Tüketicinin örgütlü olmamasını esnaf için bir velinimet olarak değerlendiren Kılıç, şöyle devam etti;

“Ankara’daki halk otobüsleri 20 Ocak’ta maliyetlerin karşılanmadığı gerekçesiyle eylem yapacak. Peki mazota zam geldiğinde tek bir eylemlilikleri var mı? En kolay yolu tercih ediyorlar. Belediyenin önüne gidip iş bırakıyorlar. Trafiği tıkıyorlar, insanların işe gidiş dönüşünü her türlü engelleyerek buradan bir çıkarım sağlıyorlar. Biz b u noktada diyoruz ki ulaşım kamu eliyle yürütülmeli. Şehirlerde özel otobüslerin kaldırılıp belediyelerin kendi hizmetlerini sunmalarını istiyoruz. Engellileri, yaşlılar halk otobüslerinin merdivenlerine sürüne sürüne çıkıyorlar. Bu, halka reva değil. Bunun giderilmesi gerekir. Otobüslerde hiçbir yenileme yapmaksızın, ancak kar odaklı; her kapıdan ‘insan’ değil ‘müşteri’ bindirme eğilimindeler. İnsanı para olarak gören bir anlayış hâkim. Biz bunu reddediyoruz. Bu kamuculuk haklarına da insan haklarına da sığmaz. Biz sağlıklı, güvenli, herkes için ulaşılabilir bir şehir içi ulaşım istiyoruz”

“Şiddete başvurmadan itiraz etme kültürünü geliştirilmeli”
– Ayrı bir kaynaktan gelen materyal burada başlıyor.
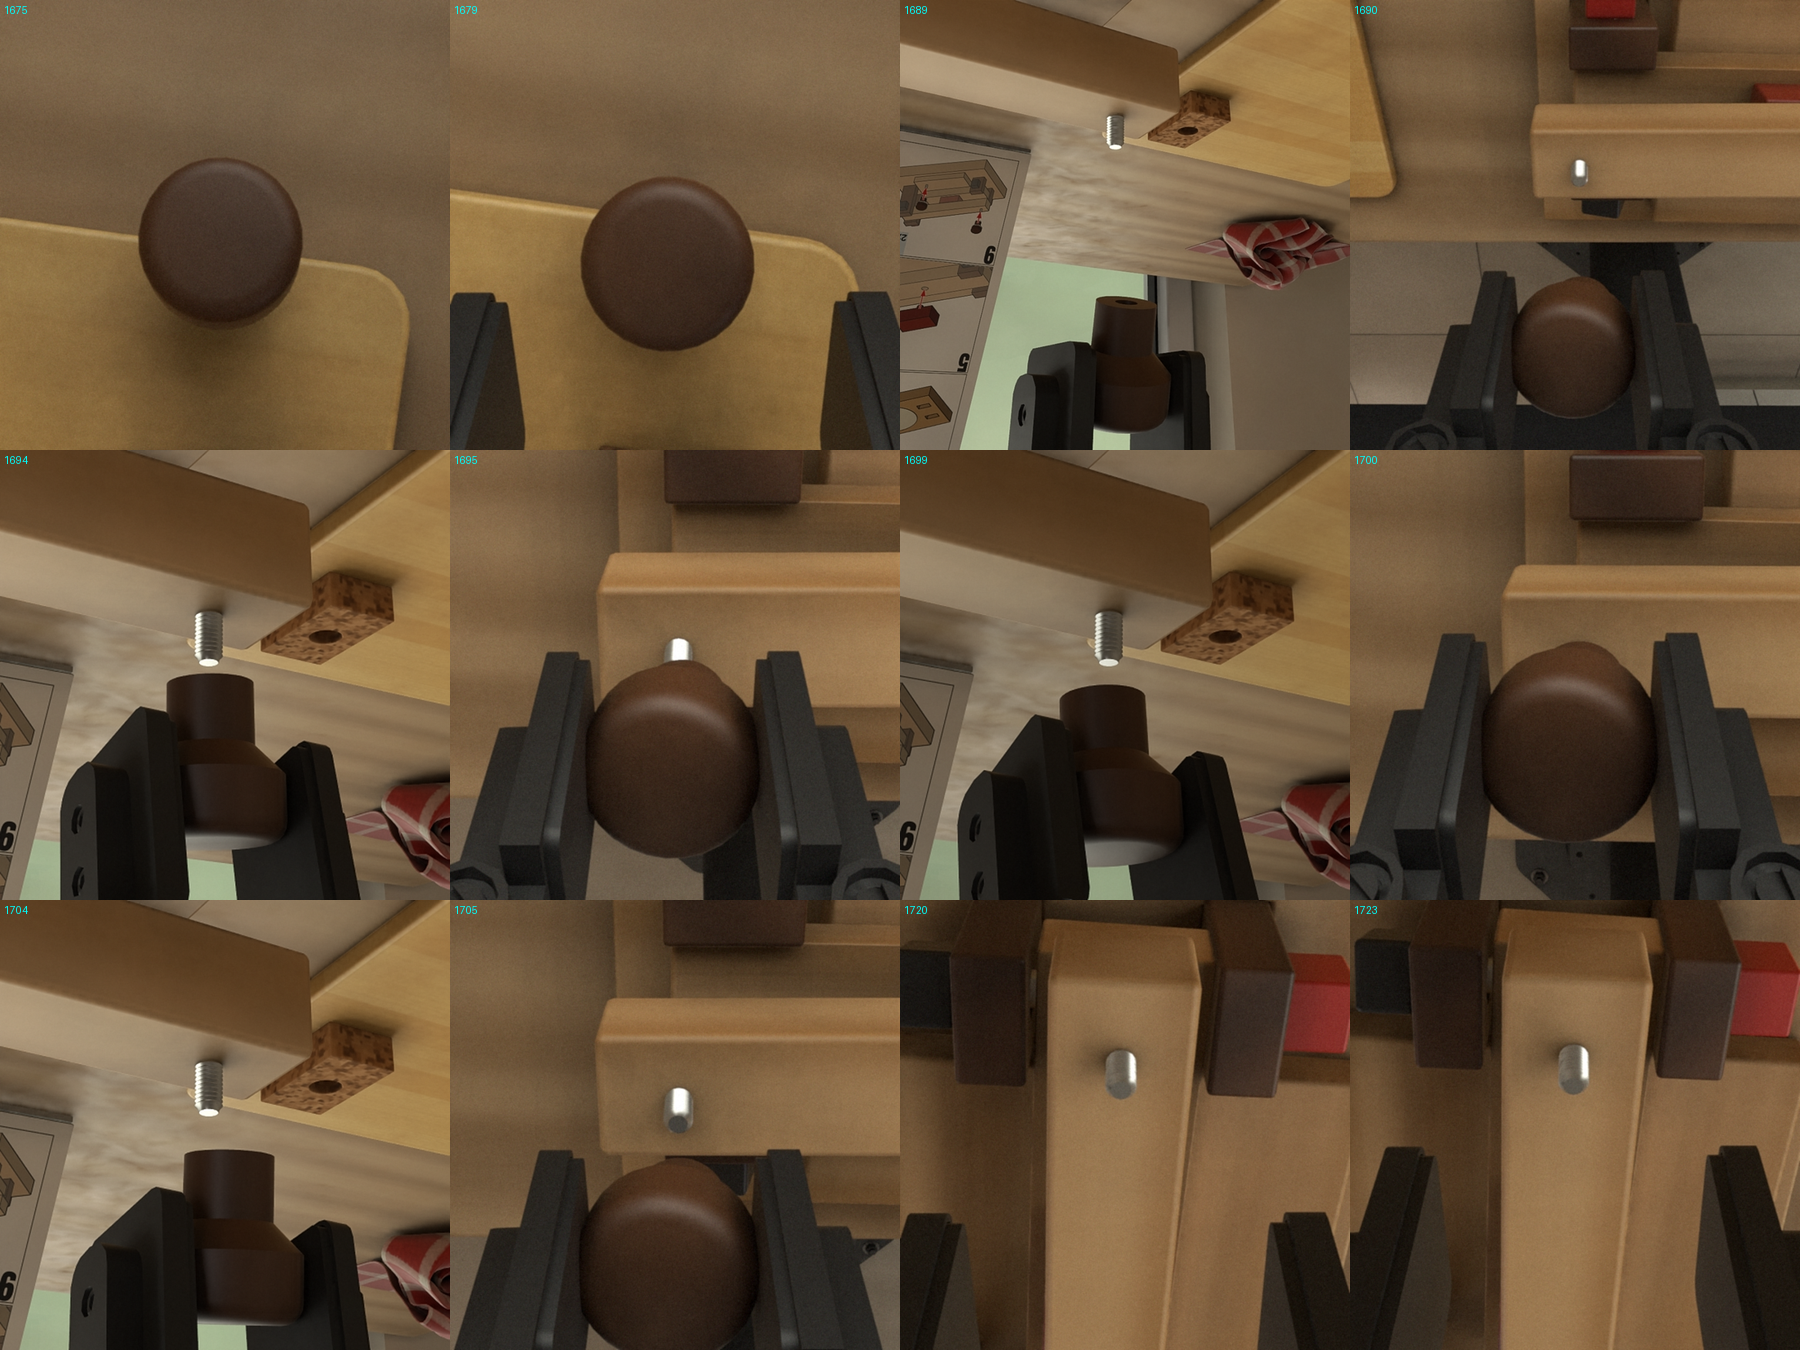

Bu zamlarla yaşanabilecek bir hal kalmadığını ifade eden Kılıç, “Emekli ücretsiz taşıma hakkı olamasa evinde mahkûm kalacak. Devlet vatandaşına alenen siz ekonomik yüksünüz, sizin yaşama hakkınız yok diyor. Bu kabul edilebilir değil. Bütün tüketicilerin örgütlülüklerini bizimle birleştirmesi gerekir. Şiddete başvurmadan itiraz etme kültürünü geliştirmemiz lazım” dedi.